You’ll need to be self-sufficient during your stay at the Domes, bringing your own food. Support local businesses and stock up in the town of Wauchope on your drive-in (and grab some pastries and coffee at Baked Culture while you’re at it). There’s a stovetop, fridge (stocked as per a mini bar), BBQs, lanterns and mozzie coils, and you can even order DIY S’More packs for fireside fun. The interiors of the Domes have a cosy, stylish fit-out, with a modern bathroom (and a proper flushing toilet—none of that drop bush toilet stuff). As there’s no mobile reception, pack a good book or make the most of treasures that lie waiting to be discovered at every turn: a bed chest full of board games, a cupboard crammed with retro DVDs, a stargazing telescope (the skies are ablaze come night time). Many of these activities are ideal for couples, but there’s plenty on offer for solo travellers, such as yoga mats, locally-made face masks and bath bombs for hot tub soaks. 

It’s these thoughtful human touches that reinforce the benefit of making a responsible travel choice by booking local and giving your money to a tourism operator in the Greater Port Macquarie Region, such as Tom’s Creek Nature Domes. The owners are still working on the property following the setbacks of COVID-19, and flooding in the region —a new series of Domes designed with families and groups in mind is under construction, along with an open-air, barn-style dining hall and garden stage. Once ready, the venue will be ideal for wedding celebrations, with wedding parties able to book out the property. They’ve already got one couple—who honeymooned at the Domes—ready and waiting. Just need to train up the llamas for ring-bearer duties! 

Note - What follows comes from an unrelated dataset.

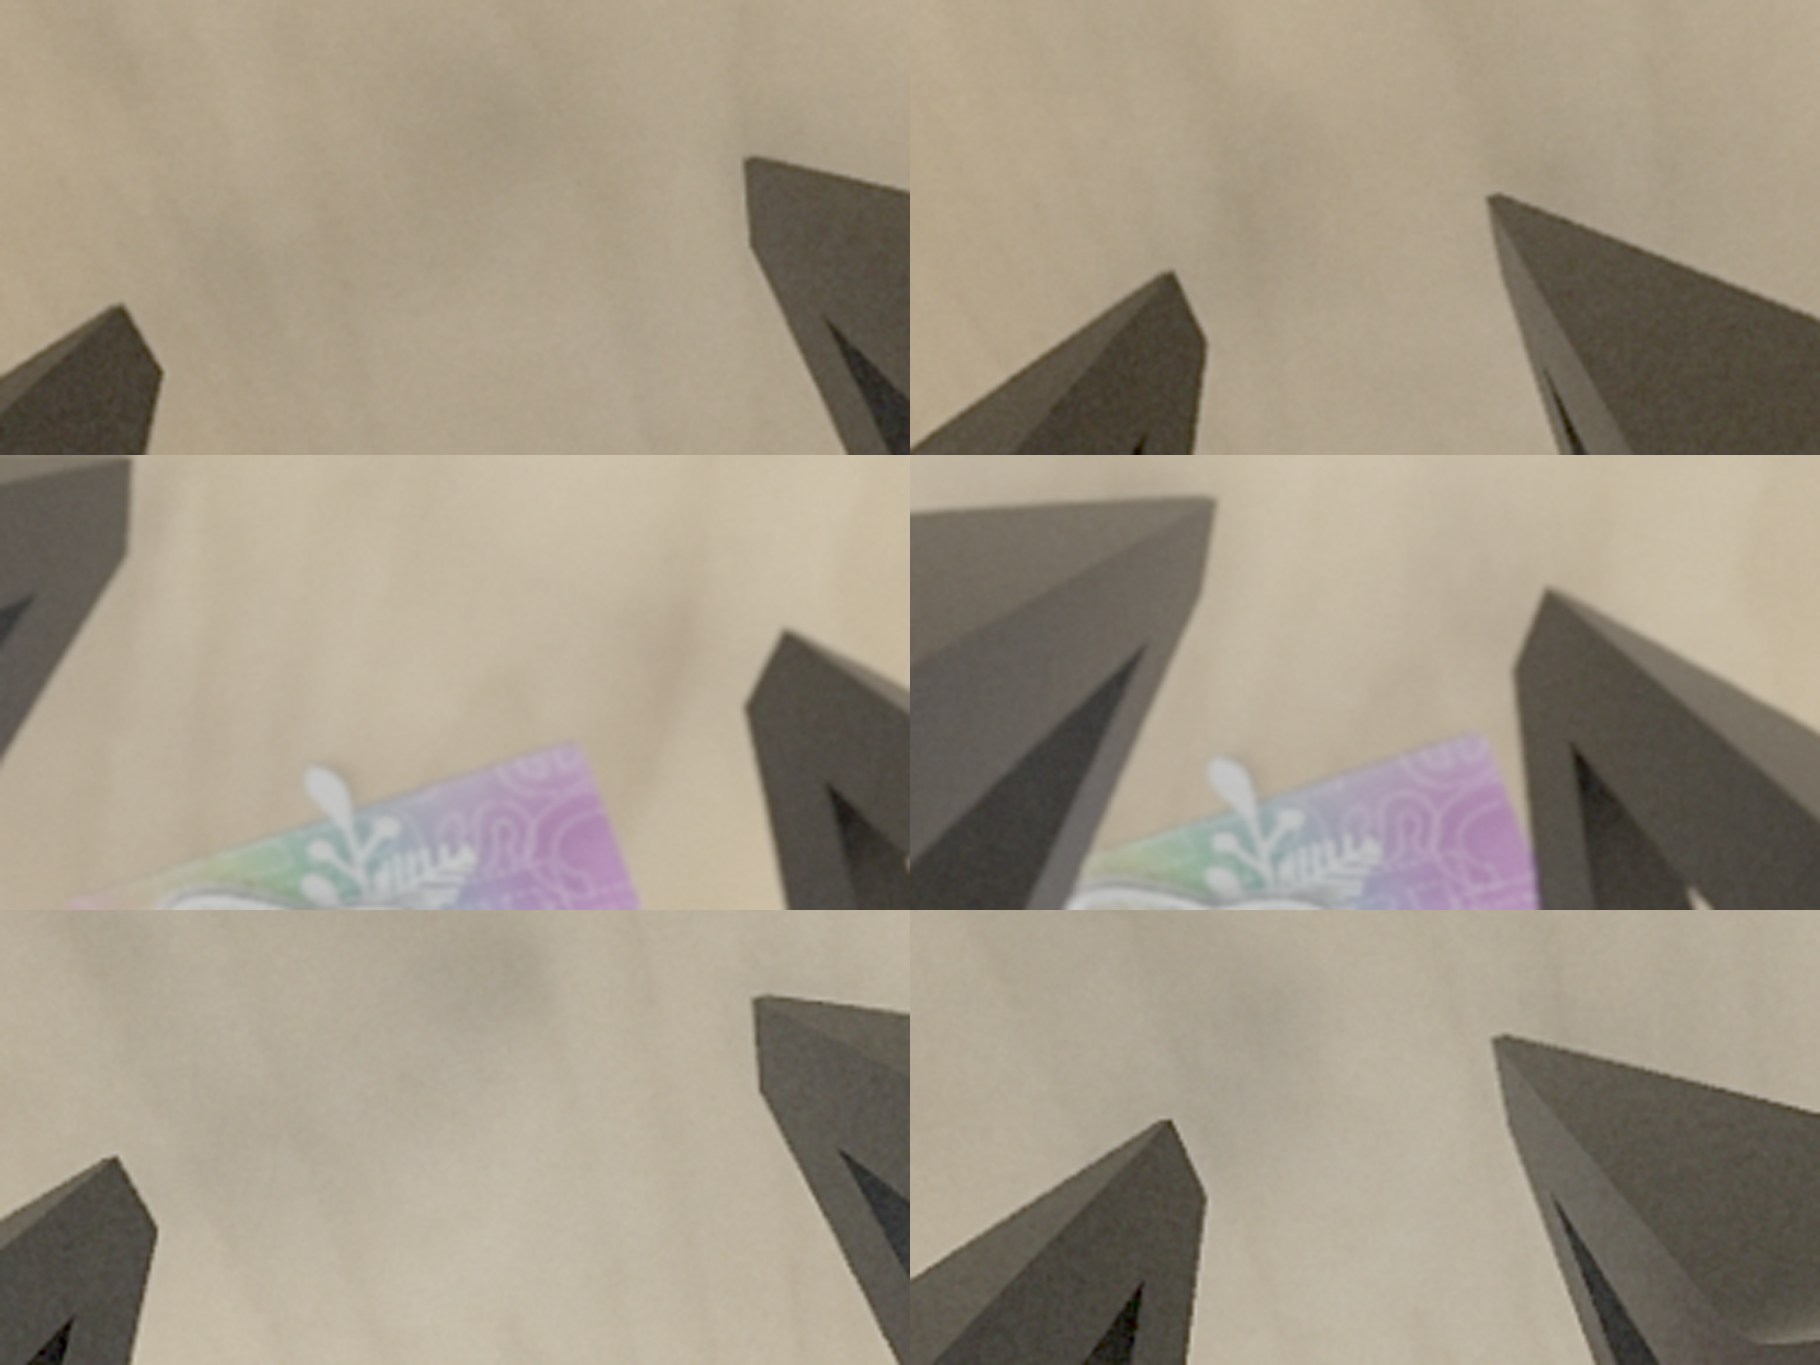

An abundance of favourite moments come to mind from my two-night stay at Tom’s Creek: sipping champagne and gourmet picnicking at the top of a hill on a giant swing under a tree, with a bird’s eye view of the entire property (the ‘Mountain Top picnic’ is a must-do activity add on during your stay), lying on a deckchair at night wrapped in a blanket gazing up at starry constellations and eating hot melted marshmallows, to revelling in the joys of travellers before me, scrawled on notes in a jar of wishes left by the telescope (you’re encouraged to write your own to add to the jar). But I’ll leave you with a gratitude journal entry I made while staying there. I will preface this by saying that I don’t actually keep a gratitude journal, but Tom’s Creek Nature Domes is just the kind of place that makes you want to start one. And so, waking up on my second morning at Tom’s —lacking any 4G bars to facilitate my bad habit of a morning Instagram scroll—I finally opened up a notebook and made my first journal entry:

‘I am grateful to wake up after a deep sleep and breathe in the biggest breaths of this clean air, purified by nature and scented with eucalyptus and rain. I am grateful for this steaming hot coffee brewed on a fire. I feel accomplished at having made myself. I am grateful for the skittish sheep that made me laugh as I enjoyed a long nature walk at dawn and the animated billy goats and friendly llamas overlooking my shoulder as I write this: agreeable company for any solo traveller. I’m grateful for total peace, absolute stillness.” 

Off-grid holiday status: unlocked.

Where: Tom’s Creek Nature Domes, Port Macquarie, 2001 Toms Creek Rd
Price: $450 per night, book at the Natura Domes website.